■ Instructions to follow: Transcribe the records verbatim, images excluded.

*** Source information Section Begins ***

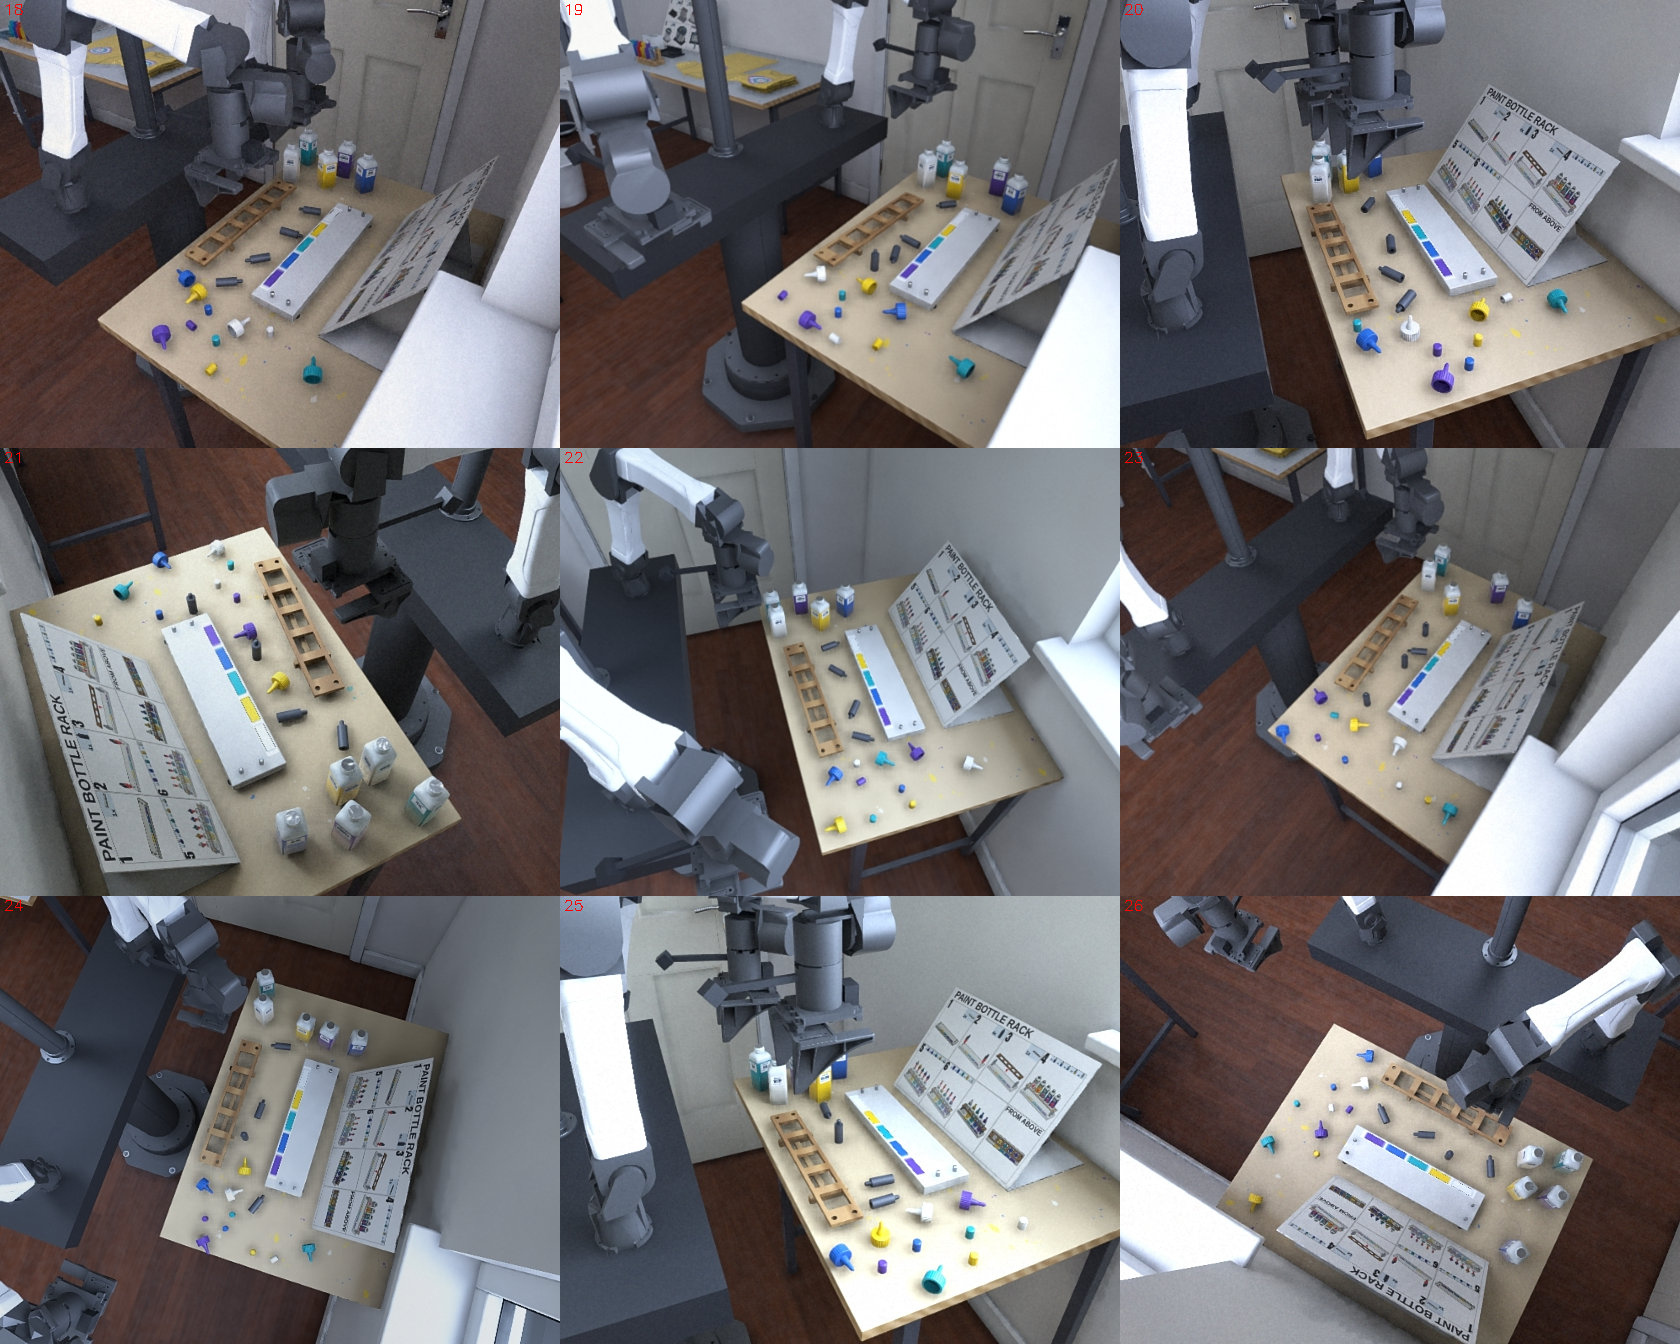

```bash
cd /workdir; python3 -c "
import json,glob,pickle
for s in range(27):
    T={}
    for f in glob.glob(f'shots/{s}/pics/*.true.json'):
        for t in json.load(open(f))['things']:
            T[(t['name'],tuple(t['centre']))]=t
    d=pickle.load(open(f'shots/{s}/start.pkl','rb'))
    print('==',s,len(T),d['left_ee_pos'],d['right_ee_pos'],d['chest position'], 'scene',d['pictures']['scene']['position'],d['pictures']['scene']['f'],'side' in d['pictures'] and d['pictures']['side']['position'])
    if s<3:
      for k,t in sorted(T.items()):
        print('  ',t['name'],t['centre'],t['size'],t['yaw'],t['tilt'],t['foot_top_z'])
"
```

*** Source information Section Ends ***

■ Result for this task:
```bash
cd /workdir; python3 -c "
import json,glob,pickle
for s in range(27):
    T={}
    for f in glob.glob(f'shots/{s}/pics/*.true.json'):
        for t in json.load(open(f))['things']:
            T[(t['name'],tuple(t['centre']))]=t
    d=pickle.load(open(f'shots/{s}/start.pkl','rb'))
    print('==',s,len(T),d['left_ee_pos'],d['right_ee_pos'],d['chest position'], 'scene',d['pictures']['scene']['position'],d['pictures']['scene']['f'],'side' in d['pictures'] and d['pictures']['side']['position'])
    if s<3:
      for k,t in sorted(T.items()):
        print('  ',t['name'],t['centre'],t['size'],t['yaw'],t['tilt'],t['foot_top_z'])
"
```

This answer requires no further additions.